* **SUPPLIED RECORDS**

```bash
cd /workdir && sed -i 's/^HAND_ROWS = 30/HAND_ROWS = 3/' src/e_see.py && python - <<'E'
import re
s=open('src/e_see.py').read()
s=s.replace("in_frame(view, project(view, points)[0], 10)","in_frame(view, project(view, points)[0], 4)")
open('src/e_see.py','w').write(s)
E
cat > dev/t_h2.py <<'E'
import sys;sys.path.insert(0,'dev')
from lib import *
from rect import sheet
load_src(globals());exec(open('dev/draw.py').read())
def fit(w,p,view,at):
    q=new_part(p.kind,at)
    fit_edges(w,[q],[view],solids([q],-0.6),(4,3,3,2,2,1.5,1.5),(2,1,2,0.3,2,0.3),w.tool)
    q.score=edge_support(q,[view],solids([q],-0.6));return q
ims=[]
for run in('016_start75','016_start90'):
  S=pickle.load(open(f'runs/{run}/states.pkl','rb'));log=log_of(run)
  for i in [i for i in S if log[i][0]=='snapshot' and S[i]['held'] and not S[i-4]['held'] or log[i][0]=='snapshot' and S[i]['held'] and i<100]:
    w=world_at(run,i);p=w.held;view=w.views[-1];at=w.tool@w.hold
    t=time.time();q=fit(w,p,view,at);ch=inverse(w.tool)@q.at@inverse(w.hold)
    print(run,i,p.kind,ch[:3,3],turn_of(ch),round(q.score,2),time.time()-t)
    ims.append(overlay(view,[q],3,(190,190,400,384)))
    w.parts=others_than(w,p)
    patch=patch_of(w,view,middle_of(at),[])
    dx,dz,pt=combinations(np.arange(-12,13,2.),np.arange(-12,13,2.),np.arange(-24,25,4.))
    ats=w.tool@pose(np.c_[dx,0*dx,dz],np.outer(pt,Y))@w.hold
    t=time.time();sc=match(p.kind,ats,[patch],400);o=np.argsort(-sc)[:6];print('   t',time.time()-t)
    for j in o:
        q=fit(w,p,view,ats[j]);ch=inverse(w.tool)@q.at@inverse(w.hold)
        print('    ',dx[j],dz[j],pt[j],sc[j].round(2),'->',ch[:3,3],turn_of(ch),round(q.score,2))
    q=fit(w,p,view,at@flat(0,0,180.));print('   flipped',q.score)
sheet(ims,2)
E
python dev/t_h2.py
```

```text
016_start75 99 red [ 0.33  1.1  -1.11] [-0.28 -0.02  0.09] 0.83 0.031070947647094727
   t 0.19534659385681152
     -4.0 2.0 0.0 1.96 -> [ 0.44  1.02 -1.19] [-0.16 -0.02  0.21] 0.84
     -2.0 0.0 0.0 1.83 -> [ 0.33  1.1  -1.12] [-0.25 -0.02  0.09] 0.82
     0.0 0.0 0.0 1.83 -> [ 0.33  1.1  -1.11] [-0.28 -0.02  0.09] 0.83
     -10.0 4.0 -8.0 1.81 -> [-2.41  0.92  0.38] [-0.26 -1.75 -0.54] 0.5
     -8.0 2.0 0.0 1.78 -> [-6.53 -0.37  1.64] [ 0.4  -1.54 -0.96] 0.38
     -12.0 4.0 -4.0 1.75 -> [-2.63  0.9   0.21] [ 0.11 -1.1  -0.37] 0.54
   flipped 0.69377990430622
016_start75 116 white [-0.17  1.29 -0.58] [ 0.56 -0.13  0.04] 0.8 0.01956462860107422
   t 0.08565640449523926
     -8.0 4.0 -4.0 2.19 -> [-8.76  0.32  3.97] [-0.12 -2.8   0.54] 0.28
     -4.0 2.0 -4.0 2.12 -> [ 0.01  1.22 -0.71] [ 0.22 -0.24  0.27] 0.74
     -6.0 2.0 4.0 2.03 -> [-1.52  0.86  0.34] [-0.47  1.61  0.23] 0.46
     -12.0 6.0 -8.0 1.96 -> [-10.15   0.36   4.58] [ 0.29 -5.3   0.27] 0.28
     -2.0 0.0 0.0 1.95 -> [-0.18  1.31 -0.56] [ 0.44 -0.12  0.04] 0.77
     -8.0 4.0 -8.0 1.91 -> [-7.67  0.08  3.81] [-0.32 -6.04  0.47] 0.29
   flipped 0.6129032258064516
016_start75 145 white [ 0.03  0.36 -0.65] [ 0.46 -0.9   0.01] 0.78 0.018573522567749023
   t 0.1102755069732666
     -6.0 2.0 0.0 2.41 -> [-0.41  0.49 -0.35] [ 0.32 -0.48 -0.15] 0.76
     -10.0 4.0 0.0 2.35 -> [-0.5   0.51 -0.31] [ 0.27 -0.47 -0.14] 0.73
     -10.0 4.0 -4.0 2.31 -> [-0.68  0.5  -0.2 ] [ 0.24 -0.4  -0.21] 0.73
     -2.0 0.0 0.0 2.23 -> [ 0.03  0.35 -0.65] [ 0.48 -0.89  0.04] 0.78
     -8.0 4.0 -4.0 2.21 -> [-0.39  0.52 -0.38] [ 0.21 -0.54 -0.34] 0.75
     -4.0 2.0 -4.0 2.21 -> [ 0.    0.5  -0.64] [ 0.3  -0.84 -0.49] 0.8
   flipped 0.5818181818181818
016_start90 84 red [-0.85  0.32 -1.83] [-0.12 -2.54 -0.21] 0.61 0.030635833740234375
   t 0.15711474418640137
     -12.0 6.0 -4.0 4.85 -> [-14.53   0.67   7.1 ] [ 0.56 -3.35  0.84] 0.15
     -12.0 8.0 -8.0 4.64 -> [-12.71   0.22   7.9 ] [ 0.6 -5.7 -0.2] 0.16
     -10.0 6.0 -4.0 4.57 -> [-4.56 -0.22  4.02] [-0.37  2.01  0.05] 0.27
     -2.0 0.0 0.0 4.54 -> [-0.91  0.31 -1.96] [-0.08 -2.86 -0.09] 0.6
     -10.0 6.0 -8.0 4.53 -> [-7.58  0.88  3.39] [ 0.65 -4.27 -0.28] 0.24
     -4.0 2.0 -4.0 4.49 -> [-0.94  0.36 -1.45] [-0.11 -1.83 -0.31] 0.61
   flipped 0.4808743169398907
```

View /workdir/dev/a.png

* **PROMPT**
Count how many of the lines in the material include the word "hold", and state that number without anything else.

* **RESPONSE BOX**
4